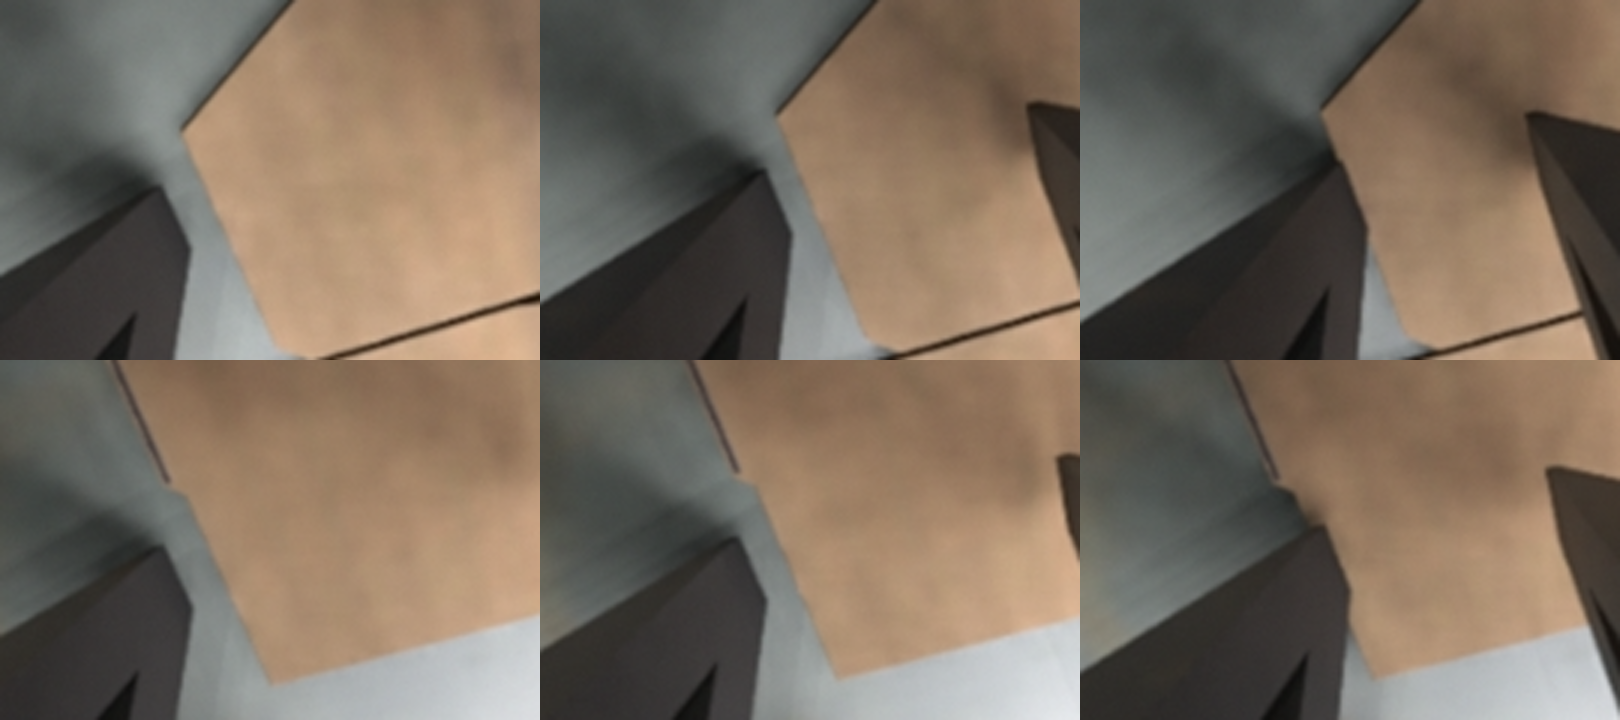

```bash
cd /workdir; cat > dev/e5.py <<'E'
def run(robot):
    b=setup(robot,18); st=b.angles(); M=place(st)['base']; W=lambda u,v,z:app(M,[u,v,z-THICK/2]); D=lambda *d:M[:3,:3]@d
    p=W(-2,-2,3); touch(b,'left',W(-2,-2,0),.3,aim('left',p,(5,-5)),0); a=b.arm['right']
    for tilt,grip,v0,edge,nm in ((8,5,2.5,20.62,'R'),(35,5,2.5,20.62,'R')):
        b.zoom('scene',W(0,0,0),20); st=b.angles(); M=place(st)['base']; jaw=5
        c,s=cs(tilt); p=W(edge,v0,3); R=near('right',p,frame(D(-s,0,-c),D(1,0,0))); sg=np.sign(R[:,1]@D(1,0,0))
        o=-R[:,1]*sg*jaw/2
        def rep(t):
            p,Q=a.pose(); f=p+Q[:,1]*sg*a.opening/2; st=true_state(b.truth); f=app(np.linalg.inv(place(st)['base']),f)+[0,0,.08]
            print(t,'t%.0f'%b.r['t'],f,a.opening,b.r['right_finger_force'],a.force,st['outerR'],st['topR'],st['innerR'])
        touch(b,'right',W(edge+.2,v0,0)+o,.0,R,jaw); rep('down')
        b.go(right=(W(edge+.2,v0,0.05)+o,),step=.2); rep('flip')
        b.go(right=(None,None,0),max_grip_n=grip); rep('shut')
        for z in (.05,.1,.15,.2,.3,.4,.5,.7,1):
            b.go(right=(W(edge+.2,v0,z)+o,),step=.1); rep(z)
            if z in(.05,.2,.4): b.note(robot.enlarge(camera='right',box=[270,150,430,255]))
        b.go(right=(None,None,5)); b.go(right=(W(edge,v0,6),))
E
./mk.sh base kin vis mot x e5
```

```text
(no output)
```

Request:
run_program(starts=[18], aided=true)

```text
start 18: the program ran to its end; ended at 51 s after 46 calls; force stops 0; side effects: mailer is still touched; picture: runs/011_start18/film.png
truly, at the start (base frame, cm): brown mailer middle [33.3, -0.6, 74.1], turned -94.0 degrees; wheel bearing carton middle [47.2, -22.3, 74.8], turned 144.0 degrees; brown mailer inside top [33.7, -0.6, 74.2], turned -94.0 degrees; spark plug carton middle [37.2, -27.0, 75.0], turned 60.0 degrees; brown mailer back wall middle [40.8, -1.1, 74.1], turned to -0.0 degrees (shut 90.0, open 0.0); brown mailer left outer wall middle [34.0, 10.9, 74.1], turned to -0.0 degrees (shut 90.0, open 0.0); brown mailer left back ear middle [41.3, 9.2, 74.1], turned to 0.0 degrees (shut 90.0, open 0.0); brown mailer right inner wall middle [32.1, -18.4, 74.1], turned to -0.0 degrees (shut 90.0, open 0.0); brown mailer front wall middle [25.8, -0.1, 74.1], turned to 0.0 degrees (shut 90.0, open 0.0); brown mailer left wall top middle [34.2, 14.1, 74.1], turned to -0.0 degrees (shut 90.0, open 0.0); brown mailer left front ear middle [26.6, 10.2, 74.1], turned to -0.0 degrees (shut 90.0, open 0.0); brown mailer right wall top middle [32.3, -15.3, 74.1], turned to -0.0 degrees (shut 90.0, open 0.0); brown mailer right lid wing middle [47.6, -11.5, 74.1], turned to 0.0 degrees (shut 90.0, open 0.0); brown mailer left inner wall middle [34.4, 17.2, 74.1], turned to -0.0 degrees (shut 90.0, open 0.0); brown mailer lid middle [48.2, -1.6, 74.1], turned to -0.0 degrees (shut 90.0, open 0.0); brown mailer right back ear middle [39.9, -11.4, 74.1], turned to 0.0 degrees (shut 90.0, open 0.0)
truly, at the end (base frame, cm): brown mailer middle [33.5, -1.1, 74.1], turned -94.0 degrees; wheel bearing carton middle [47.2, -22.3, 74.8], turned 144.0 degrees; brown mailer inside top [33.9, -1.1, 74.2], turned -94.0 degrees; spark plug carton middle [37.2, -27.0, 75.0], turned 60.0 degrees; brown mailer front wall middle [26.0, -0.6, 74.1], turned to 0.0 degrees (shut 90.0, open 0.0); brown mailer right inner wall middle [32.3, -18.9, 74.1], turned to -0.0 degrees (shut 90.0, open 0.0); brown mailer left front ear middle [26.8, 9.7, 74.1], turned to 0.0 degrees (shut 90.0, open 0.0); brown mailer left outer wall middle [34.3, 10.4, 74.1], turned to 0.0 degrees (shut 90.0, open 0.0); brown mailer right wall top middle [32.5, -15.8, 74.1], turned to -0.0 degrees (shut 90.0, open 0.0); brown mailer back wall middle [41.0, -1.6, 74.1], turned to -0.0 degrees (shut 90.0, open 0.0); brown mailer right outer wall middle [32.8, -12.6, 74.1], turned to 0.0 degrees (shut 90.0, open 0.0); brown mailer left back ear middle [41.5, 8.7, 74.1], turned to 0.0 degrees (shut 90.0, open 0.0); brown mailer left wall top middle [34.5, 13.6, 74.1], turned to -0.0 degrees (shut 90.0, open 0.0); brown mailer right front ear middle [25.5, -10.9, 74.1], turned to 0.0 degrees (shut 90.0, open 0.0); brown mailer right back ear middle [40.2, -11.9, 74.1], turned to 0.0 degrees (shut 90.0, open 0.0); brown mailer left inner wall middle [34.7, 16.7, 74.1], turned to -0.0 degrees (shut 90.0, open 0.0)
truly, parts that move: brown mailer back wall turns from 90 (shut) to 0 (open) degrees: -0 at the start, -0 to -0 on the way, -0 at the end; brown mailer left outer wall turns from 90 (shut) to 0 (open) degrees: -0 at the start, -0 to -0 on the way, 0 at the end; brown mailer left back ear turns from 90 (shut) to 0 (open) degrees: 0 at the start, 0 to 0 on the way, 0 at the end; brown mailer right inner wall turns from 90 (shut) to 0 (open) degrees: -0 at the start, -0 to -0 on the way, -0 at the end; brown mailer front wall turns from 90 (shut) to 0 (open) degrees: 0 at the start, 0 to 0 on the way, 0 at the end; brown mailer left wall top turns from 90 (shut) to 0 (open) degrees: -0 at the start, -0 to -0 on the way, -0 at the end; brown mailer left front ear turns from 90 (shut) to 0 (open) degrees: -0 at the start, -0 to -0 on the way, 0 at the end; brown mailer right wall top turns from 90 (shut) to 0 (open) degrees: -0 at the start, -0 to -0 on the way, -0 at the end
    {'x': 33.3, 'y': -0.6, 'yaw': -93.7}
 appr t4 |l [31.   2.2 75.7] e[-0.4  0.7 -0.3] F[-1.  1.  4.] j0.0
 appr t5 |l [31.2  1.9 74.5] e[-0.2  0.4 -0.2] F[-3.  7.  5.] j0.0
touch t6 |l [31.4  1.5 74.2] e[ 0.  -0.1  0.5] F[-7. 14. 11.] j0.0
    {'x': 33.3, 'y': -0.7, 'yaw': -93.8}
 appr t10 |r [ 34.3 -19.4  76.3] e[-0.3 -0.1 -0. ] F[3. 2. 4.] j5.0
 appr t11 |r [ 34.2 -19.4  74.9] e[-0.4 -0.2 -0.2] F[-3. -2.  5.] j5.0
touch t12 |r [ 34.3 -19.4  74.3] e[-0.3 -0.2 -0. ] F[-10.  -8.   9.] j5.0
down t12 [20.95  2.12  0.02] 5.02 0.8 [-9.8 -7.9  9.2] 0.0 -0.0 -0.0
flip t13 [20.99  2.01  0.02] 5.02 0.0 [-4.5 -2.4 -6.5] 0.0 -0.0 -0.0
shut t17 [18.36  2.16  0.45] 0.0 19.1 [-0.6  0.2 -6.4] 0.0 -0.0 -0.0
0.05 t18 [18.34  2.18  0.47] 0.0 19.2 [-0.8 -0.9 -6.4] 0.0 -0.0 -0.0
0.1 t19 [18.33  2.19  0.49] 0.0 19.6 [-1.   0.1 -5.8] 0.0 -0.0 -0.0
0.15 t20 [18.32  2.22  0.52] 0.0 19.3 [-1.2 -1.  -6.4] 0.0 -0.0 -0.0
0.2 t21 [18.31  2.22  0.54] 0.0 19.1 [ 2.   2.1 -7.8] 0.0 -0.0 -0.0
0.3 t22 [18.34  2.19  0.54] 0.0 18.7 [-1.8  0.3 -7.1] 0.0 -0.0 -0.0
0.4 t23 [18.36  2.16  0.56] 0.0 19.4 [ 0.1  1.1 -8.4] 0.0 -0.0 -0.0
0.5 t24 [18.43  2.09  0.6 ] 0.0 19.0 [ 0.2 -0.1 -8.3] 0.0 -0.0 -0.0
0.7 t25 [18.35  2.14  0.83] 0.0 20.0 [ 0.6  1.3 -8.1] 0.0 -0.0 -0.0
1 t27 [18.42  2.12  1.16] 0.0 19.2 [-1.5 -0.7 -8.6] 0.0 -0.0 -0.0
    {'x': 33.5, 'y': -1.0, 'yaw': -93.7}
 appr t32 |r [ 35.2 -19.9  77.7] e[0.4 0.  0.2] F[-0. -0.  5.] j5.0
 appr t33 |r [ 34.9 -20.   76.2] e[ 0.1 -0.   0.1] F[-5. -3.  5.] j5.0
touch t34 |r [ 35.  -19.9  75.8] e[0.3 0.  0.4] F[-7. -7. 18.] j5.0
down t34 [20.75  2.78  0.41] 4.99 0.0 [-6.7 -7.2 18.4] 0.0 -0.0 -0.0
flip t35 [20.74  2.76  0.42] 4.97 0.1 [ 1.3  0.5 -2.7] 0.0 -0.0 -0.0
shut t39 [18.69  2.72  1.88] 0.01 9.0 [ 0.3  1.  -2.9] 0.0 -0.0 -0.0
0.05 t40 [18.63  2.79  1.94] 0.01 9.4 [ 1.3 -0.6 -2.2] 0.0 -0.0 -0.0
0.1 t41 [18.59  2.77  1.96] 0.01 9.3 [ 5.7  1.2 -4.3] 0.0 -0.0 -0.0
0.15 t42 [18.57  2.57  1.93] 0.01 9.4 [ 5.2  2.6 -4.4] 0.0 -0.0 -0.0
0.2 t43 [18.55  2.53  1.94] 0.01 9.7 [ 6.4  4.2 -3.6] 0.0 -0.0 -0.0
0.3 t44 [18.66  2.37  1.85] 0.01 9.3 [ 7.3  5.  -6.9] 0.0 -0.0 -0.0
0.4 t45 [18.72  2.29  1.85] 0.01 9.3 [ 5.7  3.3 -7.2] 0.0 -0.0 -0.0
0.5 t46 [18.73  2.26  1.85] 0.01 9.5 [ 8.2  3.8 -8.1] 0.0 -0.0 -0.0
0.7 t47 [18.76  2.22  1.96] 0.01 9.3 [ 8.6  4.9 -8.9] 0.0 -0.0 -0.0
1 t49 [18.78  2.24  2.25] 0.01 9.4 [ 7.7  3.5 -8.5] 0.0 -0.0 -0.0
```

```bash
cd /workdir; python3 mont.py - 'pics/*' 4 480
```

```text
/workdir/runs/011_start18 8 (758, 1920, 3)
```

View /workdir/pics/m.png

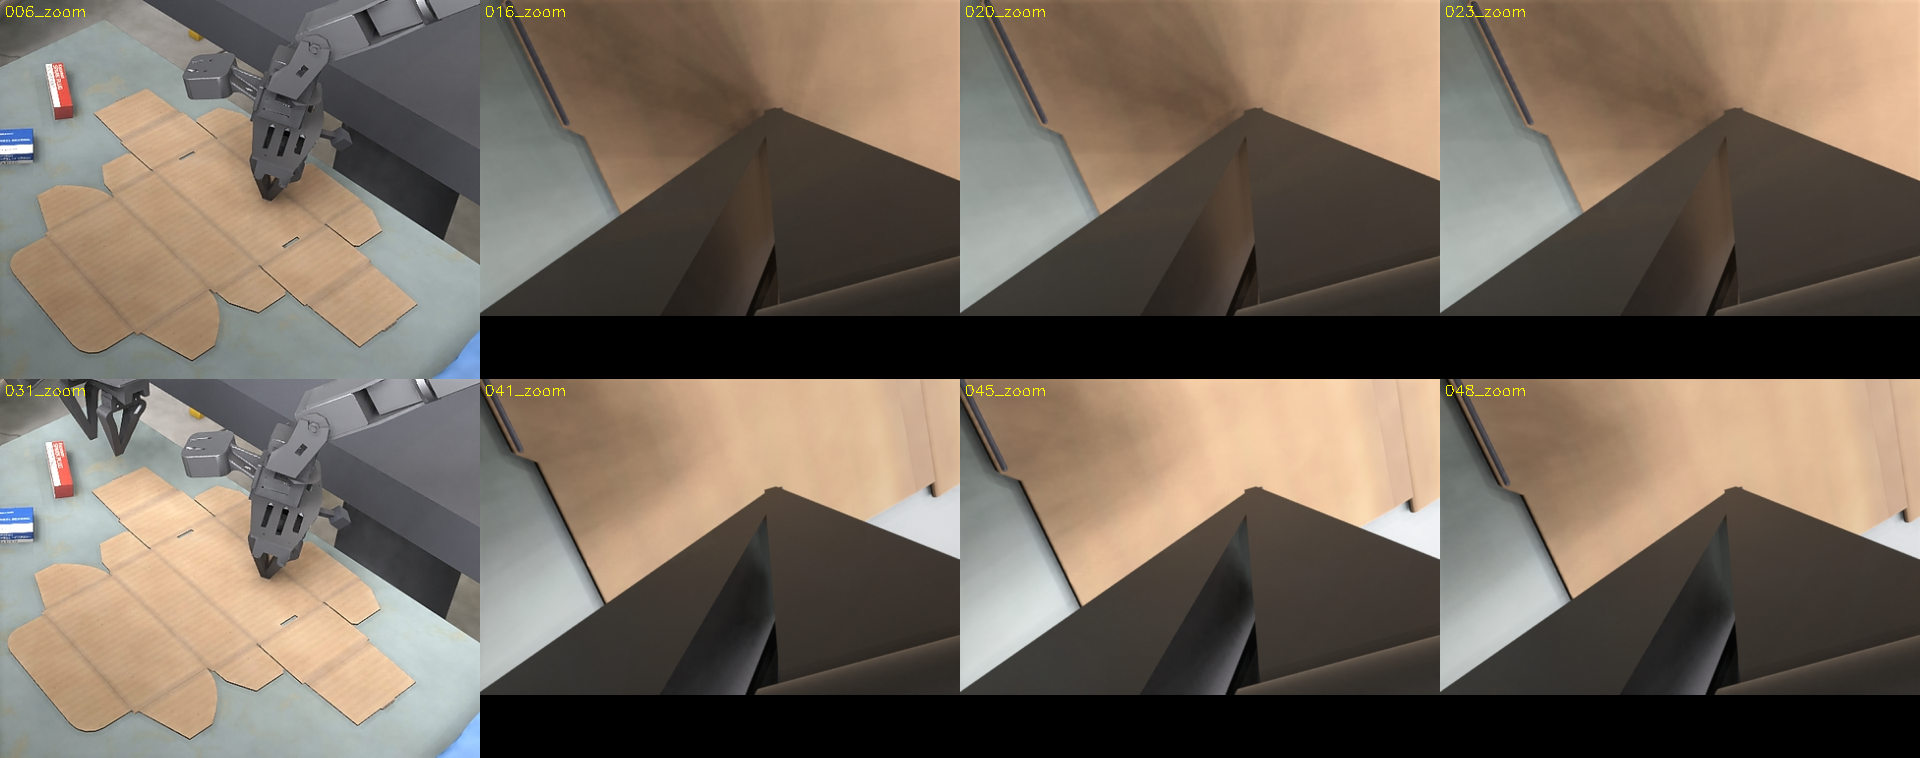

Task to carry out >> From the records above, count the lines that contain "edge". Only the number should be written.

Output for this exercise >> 6